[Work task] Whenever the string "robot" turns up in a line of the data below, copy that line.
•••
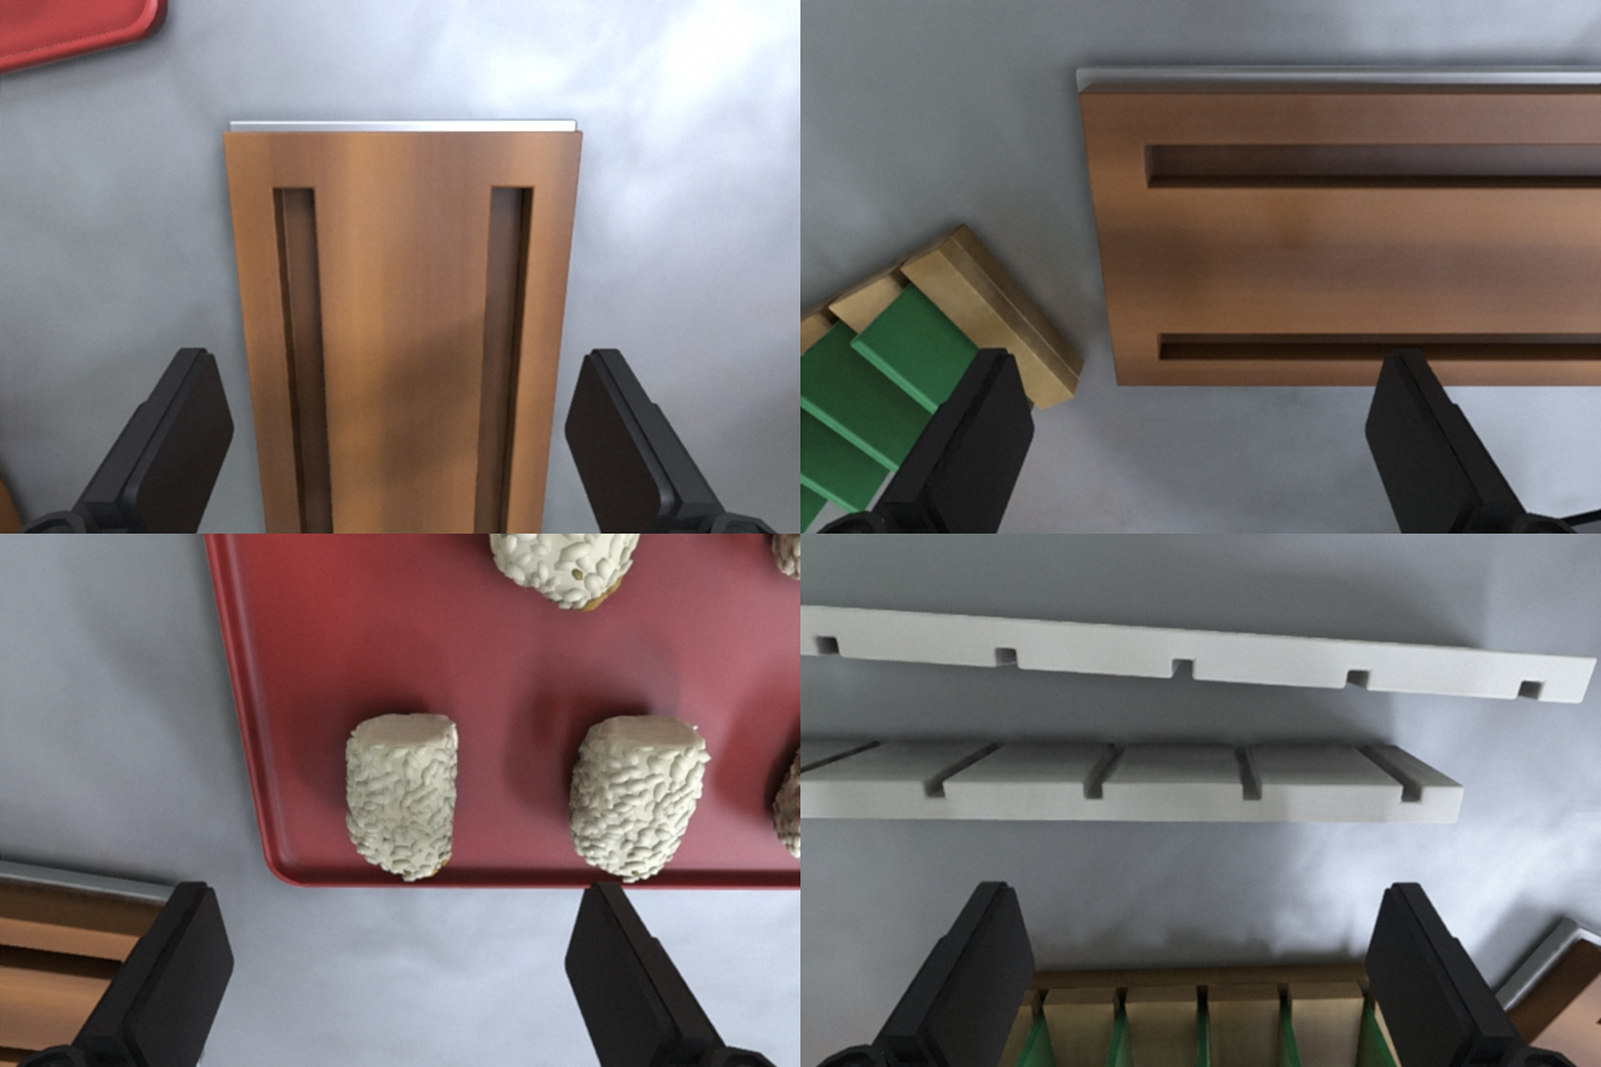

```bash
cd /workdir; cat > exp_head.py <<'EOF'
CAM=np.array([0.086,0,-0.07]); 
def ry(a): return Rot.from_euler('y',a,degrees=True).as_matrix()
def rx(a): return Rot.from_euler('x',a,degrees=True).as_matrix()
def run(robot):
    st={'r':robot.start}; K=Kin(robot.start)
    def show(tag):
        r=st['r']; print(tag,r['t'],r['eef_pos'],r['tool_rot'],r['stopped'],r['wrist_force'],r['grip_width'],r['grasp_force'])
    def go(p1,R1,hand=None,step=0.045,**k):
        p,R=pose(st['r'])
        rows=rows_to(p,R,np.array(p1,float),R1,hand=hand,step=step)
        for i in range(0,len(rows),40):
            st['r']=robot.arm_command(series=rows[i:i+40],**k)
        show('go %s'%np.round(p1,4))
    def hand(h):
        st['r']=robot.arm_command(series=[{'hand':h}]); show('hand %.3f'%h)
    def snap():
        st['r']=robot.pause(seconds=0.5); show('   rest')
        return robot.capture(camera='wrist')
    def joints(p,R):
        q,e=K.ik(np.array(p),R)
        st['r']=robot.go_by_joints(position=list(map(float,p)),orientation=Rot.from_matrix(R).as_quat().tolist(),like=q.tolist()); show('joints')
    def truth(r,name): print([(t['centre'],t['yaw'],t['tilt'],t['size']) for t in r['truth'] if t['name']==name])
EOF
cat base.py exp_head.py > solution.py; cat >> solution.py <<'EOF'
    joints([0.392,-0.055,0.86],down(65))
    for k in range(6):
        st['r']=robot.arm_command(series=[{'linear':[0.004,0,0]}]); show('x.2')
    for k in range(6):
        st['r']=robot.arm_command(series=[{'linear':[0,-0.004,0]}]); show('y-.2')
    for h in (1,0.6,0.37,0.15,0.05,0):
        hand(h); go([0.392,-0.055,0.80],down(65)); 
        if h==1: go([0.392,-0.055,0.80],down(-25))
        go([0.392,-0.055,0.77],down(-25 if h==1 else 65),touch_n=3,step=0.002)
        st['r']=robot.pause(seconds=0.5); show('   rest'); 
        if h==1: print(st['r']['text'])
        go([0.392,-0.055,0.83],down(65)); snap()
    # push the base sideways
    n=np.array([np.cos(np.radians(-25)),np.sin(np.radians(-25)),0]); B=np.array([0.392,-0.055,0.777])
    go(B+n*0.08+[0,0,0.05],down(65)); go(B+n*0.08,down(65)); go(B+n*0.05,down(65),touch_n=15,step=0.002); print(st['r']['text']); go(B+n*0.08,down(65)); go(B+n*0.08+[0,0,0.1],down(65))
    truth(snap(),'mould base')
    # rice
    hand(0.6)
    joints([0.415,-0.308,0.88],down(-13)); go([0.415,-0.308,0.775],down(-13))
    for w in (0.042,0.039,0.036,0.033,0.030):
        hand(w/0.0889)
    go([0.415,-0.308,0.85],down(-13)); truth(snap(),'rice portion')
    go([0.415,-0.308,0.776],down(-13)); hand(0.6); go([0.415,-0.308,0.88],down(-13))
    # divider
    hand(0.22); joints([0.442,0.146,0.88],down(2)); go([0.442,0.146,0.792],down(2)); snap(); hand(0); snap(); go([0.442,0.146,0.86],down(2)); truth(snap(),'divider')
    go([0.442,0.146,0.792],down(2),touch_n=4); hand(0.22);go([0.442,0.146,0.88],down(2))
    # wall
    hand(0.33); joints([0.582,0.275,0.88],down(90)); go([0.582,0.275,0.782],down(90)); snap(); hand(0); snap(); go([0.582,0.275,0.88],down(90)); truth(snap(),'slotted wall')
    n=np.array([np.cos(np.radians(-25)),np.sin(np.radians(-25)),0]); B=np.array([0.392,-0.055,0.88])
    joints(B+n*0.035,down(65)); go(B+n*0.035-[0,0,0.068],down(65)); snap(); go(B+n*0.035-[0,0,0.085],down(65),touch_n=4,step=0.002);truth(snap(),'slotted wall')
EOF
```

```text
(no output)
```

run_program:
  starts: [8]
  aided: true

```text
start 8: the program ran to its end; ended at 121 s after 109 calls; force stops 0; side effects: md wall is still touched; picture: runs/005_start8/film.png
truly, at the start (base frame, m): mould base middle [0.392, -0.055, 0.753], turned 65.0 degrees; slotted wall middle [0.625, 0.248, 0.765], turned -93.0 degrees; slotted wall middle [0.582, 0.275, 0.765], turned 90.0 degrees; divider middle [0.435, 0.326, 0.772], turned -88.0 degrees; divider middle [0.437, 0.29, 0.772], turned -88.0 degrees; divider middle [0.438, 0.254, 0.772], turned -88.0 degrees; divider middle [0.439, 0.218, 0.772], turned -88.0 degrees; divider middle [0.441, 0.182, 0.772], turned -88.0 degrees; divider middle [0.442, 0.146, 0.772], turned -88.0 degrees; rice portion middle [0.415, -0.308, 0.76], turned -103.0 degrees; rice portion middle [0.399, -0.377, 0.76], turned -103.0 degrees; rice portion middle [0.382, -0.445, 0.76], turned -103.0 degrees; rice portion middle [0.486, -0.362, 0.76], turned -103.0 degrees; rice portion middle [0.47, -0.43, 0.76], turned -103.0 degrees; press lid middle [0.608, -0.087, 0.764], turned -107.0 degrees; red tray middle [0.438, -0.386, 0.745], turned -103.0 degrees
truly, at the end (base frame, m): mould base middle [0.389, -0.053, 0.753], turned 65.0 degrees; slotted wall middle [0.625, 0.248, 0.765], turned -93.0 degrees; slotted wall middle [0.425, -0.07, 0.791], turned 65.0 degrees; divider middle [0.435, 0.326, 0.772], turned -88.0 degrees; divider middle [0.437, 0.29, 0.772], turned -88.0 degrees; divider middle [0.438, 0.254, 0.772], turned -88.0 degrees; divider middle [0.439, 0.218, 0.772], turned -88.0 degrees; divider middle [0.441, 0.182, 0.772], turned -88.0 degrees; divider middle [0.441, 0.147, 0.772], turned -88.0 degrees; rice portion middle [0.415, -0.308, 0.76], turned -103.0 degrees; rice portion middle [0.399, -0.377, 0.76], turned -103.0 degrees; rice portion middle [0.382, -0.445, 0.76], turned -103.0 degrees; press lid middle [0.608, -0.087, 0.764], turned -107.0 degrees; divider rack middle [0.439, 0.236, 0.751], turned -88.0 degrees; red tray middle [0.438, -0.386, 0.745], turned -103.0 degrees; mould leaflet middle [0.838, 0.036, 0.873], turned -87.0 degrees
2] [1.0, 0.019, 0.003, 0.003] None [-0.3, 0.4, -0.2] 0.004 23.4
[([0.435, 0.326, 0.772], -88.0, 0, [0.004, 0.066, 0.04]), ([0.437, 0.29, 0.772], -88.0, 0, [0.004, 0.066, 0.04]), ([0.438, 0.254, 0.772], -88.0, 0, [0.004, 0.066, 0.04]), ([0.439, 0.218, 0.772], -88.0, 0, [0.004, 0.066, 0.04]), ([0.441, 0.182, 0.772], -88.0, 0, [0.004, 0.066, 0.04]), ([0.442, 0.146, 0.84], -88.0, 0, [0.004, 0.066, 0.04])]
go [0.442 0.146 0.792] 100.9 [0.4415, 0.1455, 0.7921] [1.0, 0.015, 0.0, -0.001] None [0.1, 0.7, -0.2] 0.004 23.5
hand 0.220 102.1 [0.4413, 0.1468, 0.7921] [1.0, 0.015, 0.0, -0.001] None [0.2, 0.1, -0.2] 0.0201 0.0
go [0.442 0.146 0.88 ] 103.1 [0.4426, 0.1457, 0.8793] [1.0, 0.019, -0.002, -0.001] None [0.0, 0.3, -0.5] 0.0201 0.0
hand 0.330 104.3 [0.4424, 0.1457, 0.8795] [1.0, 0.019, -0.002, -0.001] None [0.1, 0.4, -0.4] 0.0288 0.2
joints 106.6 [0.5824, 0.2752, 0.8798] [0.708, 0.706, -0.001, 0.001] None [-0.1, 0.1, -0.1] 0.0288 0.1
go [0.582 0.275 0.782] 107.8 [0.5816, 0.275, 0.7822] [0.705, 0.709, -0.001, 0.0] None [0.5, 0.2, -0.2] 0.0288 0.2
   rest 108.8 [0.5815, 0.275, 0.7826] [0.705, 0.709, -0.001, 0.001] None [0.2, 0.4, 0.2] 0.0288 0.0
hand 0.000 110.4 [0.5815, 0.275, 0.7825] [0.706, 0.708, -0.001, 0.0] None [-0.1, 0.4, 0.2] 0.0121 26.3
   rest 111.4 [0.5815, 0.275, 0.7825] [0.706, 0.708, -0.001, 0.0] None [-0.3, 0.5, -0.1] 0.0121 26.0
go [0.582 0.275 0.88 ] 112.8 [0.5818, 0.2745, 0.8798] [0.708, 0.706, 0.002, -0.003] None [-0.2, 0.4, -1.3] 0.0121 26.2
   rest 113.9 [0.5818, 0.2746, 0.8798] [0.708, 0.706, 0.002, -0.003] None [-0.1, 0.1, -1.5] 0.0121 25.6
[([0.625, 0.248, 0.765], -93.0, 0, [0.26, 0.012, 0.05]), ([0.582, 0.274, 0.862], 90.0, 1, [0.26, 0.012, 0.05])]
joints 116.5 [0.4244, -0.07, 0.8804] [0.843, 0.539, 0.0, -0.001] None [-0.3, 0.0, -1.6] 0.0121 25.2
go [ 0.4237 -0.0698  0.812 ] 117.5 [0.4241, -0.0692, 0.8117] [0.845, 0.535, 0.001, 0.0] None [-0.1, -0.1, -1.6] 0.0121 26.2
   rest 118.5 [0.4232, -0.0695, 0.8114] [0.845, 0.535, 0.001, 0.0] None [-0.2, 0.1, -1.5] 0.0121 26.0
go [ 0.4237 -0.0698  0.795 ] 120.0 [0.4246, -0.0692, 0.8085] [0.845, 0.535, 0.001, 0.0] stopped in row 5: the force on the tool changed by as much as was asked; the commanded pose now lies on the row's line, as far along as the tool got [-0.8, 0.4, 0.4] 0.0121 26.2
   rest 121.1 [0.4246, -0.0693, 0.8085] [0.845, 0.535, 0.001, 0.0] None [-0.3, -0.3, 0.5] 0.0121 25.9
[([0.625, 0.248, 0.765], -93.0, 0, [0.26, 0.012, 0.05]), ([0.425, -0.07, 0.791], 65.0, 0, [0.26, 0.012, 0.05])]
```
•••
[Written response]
def run(robot):
    st={'r':robot.start}; K=Kin(robot.start)
            st['r']=robot.arm_command(series=rows[i:i+40],**k)
        st['r']=robot.arm_command(series=[{'hand':h}]); show('hand %.3f'%h)
        st['r']=robot.pause(seconds=0.5); show('   rest')
        return robot.capture(camera='wrist')
        st['r']=robot.go_by_joints(position=list(map(float,p)),orientation=Rot.from_matrix(R).as_quat().tolist(),like=q.tolist()); show('joints')
        st['r']=robot.arm_command(series=[{'linear':[0.004,0,0]}]); show('x.2')
        st['r']=robot.arm_command(series=[{'linear':[0,-0.004,0]}]); show('y-.2')
        st['r']=robot.pause(seconds=0.5); show('   rest'); 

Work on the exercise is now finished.